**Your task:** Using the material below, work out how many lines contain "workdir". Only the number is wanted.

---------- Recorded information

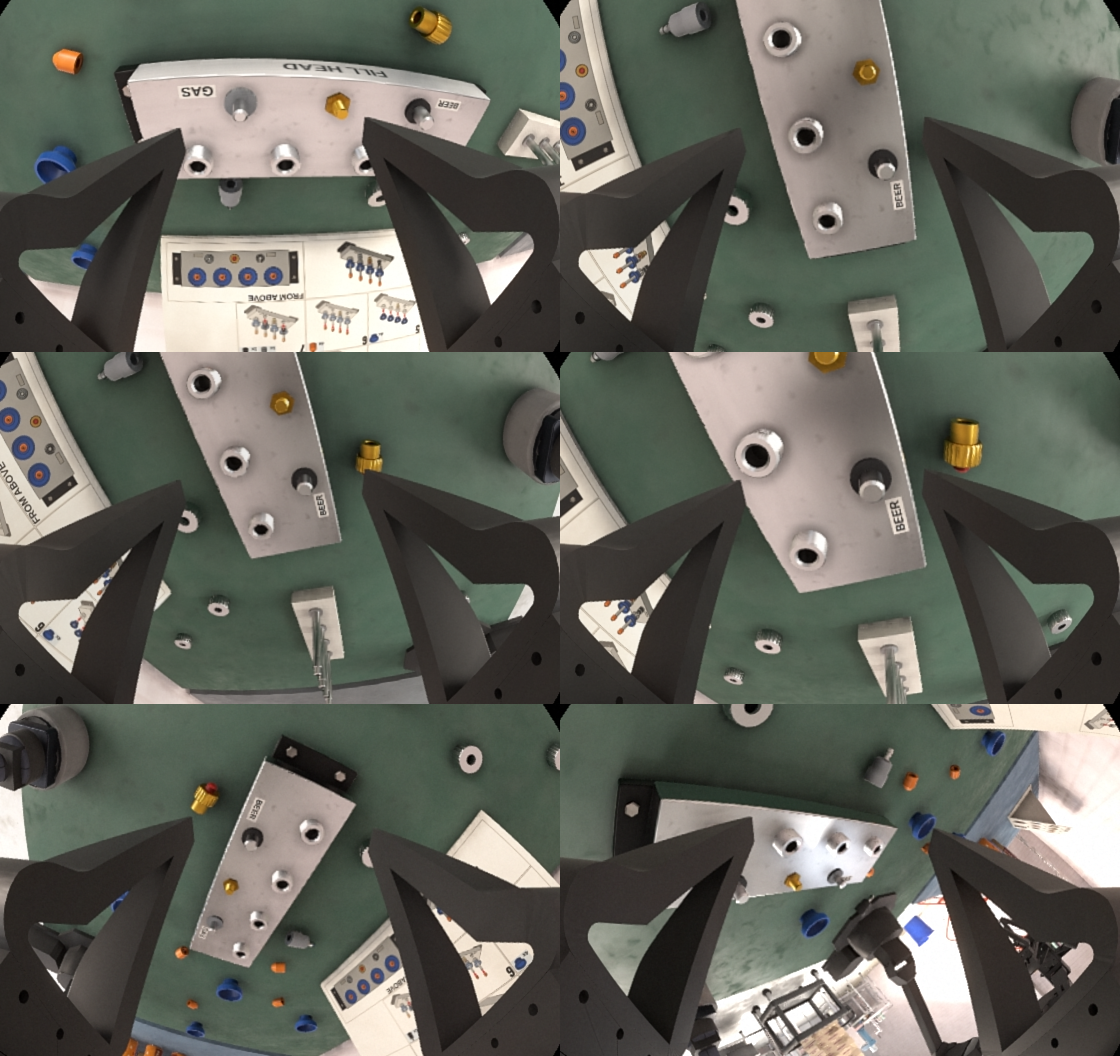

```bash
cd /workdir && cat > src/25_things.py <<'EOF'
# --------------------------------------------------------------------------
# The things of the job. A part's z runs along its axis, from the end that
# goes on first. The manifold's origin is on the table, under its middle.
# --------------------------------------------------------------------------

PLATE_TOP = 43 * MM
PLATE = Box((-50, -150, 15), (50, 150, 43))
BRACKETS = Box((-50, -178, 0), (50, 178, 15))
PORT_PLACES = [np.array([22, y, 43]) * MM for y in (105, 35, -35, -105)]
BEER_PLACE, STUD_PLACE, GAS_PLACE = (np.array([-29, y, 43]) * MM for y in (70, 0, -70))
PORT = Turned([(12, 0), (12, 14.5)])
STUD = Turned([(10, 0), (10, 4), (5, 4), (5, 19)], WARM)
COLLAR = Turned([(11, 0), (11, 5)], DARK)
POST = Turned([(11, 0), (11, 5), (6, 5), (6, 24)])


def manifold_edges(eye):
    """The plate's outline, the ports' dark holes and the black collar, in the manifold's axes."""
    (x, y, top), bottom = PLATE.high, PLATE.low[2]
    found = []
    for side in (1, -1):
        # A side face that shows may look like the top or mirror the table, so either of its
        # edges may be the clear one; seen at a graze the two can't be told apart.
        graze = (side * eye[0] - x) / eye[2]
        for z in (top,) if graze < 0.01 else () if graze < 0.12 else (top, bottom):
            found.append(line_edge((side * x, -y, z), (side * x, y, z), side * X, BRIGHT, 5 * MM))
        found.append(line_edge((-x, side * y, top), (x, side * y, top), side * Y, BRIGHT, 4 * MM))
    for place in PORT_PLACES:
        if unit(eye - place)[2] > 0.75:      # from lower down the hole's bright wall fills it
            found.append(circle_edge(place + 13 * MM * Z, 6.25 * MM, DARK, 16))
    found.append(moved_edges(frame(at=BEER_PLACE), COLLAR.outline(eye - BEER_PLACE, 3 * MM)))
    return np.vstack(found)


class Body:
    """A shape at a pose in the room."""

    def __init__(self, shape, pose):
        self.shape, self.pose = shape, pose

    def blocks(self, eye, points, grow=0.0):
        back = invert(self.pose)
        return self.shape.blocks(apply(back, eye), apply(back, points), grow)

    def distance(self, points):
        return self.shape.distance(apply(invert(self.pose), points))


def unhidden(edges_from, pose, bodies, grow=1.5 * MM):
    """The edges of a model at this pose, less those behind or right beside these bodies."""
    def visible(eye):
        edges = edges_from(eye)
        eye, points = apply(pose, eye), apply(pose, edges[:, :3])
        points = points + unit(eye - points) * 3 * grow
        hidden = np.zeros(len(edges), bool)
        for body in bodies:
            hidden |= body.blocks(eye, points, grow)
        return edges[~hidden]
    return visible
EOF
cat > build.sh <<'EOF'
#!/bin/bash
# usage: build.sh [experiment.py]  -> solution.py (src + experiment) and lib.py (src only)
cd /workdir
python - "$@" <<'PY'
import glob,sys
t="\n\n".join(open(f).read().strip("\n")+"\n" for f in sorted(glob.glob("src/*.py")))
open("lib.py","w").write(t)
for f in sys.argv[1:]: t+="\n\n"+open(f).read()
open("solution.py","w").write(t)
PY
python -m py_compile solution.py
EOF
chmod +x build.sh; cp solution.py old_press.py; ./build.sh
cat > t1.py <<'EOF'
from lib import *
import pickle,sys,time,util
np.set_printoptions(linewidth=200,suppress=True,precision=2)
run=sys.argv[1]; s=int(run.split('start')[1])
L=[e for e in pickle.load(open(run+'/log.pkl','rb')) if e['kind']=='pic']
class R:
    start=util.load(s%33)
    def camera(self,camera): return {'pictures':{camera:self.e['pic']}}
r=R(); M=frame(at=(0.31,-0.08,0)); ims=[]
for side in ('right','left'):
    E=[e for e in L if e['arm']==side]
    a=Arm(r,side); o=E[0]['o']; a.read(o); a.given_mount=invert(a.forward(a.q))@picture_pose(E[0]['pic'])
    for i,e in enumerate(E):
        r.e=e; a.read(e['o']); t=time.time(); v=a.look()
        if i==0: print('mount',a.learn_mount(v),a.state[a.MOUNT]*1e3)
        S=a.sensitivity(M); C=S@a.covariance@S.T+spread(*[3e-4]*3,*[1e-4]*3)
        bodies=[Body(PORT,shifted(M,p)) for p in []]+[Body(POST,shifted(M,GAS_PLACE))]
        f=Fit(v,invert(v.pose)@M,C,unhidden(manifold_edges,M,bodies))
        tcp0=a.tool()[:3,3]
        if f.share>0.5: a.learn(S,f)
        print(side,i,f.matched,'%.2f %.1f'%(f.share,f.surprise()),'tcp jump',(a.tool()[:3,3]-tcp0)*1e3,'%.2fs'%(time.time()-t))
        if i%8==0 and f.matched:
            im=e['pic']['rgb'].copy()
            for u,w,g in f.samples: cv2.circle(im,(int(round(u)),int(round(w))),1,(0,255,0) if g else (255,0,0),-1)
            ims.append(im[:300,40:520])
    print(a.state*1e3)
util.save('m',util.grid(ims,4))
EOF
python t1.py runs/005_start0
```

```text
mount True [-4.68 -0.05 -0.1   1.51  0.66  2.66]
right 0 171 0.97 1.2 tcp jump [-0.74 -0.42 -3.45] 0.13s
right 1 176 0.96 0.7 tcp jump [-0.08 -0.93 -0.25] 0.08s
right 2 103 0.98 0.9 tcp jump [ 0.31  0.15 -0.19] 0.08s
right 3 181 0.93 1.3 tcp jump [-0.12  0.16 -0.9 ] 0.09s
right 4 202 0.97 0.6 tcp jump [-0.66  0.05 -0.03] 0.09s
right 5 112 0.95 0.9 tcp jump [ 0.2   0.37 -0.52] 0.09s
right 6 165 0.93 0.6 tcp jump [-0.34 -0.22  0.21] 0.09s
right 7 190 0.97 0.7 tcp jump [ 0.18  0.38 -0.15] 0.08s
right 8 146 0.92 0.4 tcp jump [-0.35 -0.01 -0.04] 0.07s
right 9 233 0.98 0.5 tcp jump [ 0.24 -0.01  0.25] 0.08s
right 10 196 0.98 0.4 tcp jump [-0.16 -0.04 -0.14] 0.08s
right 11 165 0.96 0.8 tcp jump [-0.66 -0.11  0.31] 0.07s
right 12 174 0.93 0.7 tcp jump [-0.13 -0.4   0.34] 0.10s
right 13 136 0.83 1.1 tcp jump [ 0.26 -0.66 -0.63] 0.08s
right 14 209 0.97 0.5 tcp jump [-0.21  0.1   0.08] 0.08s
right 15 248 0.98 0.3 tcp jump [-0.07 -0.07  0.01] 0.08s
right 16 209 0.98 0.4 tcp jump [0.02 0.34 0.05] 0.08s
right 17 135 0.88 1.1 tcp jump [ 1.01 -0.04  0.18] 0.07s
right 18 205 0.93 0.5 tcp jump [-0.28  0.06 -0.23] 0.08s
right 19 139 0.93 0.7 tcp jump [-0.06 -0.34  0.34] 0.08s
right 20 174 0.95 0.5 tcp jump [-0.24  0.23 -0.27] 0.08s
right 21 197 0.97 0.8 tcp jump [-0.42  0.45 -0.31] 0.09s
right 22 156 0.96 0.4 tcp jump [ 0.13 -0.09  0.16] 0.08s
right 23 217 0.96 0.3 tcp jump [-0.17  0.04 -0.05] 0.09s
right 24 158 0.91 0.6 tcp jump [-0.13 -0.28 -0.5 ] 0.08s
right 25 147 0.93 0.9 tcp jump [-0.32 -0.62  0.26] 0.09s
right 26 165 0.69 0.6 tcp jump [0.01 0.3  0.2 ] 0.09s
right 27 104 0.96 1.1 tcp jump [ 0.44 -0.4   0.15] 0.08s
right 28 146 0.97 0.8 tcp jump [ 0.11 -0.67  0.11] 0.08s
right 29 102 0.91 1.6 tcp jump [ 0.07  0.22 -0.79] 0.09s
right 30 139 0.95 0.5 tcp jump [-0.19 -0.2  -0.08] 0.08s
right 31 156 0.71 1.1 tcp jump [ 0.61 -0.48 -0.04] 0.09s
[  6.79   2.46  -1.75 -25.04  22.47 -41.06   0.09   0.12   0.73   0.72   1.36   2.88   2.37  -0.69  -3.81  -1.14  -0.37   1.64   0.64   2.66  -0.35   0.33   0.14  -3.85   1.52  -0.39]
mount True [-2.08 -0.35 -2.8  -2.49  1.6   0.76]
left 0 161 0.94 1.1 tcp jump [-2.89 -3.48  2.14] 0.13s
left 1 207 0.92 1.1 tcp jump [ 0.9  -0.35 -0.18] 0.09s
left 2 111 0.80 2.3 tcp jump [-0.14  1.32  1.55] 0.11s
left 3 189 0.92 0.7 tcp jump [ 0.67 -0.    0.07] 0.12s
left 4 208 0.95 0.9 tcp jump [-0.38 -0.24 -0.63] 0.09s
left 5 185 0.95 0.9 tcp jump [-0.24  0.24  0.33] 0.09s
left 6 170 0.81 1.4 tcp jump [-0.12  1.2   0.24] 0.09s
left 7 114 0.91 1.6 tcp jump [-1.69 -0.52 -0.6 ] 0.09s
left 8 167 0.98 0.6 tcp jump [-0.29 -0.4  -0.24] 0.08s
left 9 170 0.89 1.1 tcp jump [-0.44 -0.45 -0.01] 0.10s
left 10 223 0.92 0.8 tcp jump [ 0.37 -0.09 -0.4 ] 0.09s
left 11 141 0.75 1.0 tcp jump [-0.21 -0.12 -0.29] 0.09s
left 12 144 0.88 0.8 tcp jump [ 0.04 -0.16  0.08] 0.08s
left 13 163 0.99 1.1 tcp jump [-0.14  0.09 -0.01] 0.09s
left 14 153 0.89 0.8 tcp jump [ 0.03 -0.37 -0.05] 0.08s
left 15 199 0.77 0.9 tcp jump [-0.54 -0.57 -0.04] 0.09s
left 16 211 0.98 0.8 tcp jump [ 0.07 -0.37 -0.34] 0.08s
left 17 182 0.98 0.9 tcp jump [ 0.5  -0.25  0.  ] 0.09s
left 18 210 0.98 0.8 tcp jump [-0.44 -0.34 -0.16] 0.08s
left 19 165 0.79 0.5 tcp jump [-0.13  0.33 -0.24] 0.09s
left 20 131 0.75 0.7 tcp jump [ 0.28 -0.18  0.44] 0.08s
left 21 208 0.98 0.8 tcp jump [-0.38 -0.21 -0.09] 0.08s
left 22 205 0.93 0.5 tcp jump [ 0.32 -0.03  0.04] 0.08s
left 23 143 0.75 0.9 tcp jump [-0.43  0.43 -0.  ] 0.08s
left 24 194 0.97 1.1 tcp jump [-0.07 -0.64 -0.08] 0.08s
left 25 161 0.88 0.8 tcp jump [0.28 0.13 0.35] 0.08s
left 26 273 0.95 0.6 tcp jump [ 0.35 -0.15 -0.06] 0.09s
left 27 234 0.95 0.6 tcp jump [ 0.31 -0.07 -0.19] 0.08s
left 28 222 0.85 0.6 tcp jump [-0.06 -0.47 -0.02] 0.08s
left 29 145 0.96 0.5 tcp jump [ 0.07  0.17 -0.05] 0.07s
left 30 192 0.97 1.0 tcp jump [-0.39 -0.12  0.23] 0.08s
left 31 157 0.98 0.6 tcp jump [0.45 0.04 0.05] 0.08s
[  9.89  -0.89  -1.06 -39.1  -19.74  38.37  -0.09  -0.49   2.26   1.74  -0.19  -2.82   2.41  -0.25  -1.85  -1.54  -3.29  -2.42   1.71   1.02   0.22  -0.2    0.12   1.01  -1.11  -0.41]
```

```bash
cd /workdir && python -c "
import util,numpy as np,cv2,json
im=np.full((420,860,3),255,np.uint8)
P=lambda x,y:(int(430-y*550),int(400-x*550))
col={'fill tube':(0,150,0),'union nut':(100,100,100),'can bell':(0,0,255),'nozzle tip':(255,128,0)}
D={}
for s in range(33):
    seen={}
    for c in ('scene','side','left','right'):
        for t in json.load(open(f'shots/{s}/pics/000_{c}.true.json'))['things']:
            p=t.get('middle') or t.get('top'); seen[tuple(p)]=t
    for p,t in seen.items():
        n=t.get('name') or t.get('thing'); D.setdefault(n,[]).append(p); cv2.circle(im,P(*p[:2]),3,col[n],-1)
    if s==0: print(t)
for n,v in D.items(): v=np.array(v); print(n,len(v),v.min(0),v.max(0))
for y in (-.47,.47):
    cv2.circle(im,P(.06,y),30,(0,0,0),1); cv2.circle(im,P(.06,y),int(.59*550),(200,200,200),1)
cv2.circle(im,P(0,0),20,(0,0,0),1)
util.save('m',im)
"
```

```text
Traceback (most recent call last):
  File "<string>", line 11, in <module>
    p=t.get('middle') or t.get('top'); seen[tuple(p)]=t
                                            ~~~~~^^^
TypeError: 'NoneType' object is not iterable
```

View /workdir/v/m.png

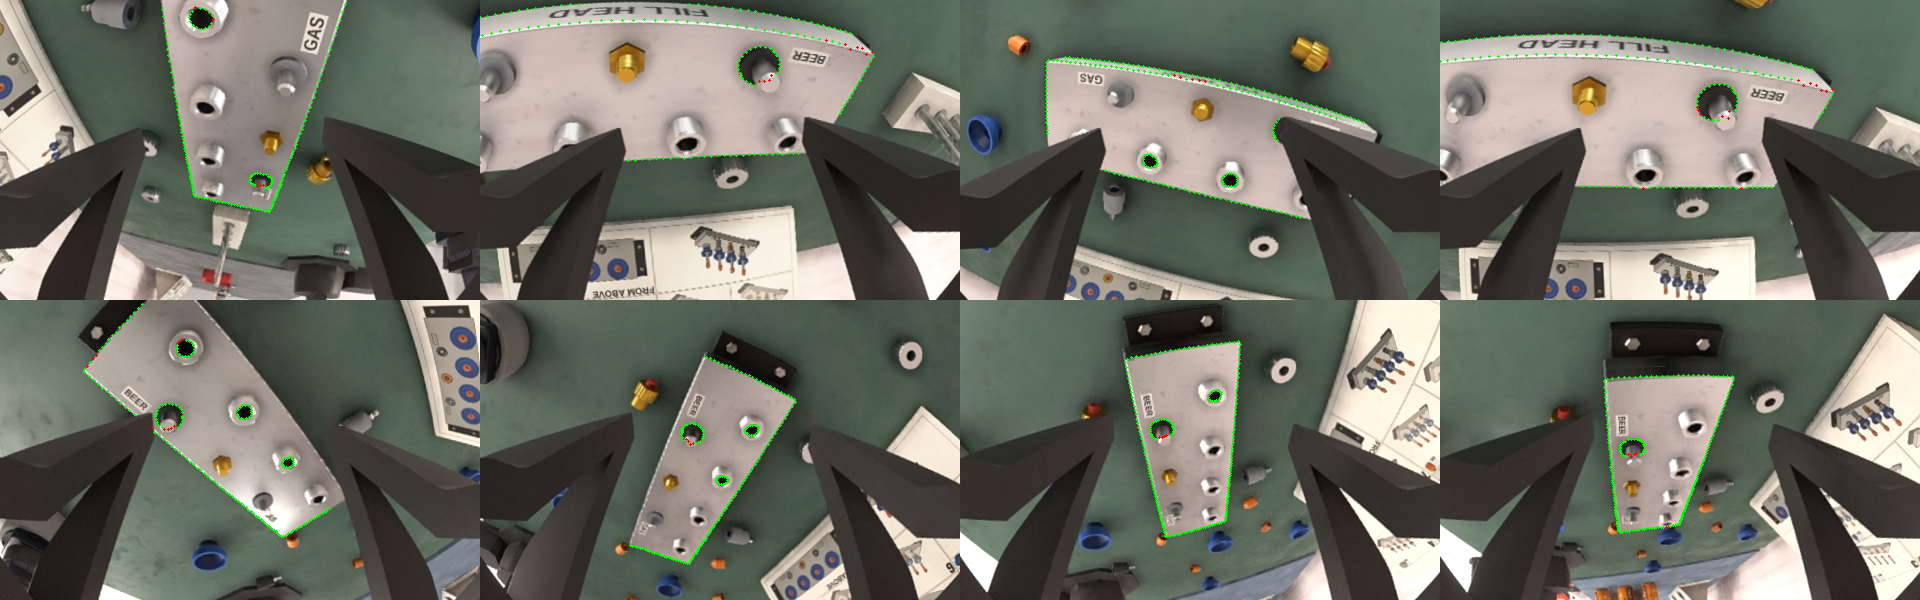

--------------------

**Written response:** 4